Basically, gold stars, both literal and metaphorical, are powerful motivational enhancers.  This is true whether we are 5 years old or 50 years old, whether we have a substance use problem or not.  These four points applied to this more difficult situation deserves a lot more discussion, but here are some examples of how these ideas are applied:

1. Break it Down!
Breaking down a larger problem into smaller steps allows you to reward/reinforce the smaller steps towards larger goal.  If your teenager is skipping school to smoke marijuana, you might break down that behavior so you can find ways of rewarding attendance at school, or coming home on time, or agreeing to getting drug tested.  And you might consider rewarding him/her for getting other things done (homework, chores, errands) after school which would be more difficult for your child to accomplish (or in CRAFT language, we would say that they “compete”) if they were smoking beforehand or instead.  Remember that rewards do not have to be money!!

“…research clearly suggests that praise is usually a sufficient reward, she said. Dr. Dweck suggests parents make their praise specific, and focus on the process the child went through to achieve the behavior, not merely the behavior itself.”

2. Intrinsic Motivation
Substances come along with very powerful reinforcing effects, and people often don’t have a lot to “compete” with these positives at first. By rewarding your child with things you know they experience as rewarding, you can help with shifting the balance to their experience of feeling rewarded by NOT using substances.  As the Times article explains, the essential element of a positive reinforcer is that you experience it as rewarding. We encourage parents to talk to their kids and brainstorm about what rewards they would find incentivizing (could be anything from praise, to later curfew, to car access, to guitar lessons, etc.).  Essentially, a lot of people do not start out the process of changing substance use with intrinsic motivation to change… providing positive reinforcement can serve to enhance that motivation to move in the direction toward NON-using behaviors.  We can all change our behavior when the positives of change outweigh the negatives of change.  By mindfully and deliberately applying positive rewards to behaviors you want to see more of, you will help your child add to his experience of the positives of abstinence.

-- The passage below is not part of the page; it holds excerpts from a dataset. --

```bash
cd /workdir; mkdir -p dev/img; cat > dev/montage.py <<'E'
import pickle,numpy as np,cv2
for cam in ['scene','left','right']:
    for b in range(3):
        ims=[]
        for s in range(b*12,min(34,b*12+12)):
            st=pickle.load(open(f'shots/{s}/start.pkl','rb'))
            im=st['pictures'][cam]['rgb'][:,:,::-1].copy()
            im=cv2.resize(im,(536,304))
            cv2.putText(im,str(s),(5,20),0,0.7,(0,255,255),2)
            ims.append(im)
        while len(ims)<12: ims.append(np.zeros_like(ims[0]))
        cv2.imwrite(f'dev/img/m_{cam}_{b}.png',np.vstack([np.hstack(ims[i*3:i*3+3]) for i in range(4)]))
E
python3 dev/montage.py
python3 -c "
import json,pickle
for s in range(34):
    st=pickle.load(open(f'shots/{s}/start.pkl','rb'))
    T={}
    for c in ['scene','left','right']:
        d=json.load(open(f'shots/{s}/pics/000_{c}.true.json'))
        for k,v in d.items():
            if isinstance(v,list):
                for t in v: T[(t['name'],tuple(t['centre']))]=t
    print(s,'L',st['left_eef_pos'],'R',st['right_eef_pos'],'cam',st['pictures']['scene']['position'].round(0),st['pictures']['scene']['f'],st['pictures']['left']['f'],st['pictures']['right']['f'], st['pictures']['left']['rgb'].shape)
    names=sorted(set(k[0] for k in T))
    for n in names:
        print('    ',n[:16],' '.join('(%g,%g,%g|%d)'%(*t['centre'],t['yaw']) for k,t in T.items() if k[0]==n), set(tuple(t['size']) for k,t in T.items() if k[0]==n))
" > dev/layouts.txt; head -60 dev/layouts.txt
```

3. Rewards and Consequences Are a Part of Life (and you are your child’s life!)
The first reaction most parents would have to discovering their child is abusing substance would naturally be to immediately set limits, which is appropriate and probably useful.  But if you’re talking about wanting to initiate and support a more sustaining change moving forward, the real key is balancing the limits/consequences with the positive rewards/reinforcements for what they do INSTEAD of the substance using behaviors.  It may be blatantly obvious to you that there are numerous risks and downsides to substance abuse, but for your child, they may need more than a rationale – a lot more.  And that “more” usually means feeling the benefits of abstinence in a variety of ways.  You can help create that environment in which an abstinent life is rewarded.

4. Notice The Good Stuff!
When you have a loved one who is struggling with substance use, it’s natural to become solely focused on all of the negative and scary behaviors you are seeing. Relationships suffer and the attention your kid is getting is likely to be almost exclusively negative attention. As crappy as this feels to everyone, it also can be inadvertently rewarding negative behaviors, and contributing to them sticking around. Attention is a very powerful reward, even if it is negative.  When you start training yourself to focus on things you want to see more or, things you are liking (and this might be a struggle at first to find these things), it help shift this balance to where your loved one is getting attention for things they are doing well. You are, as the saying goes, “catching them being good.”  Giving attention for positive behaviors also goes a long way toward putting good will back into relationships that have often become characterized by arguing, threatening, begging, nagging, and overall unpleasantness.

Using behavioral strategies like these can take some getting used to, especially when we are much more familiar/comfortable with strategies in our parenting which focus on conversation and teaching lessons.  We would submit to you, however, that the more effective lesson-learning strategies do NOT have a convincing argument as the cornerstone.  That might be helpful at times, but it is far from sufficient.  If that were the case, simply detailing the evidence for someone that smoking will eventually kill them, would be sufficient for change.  But it is not.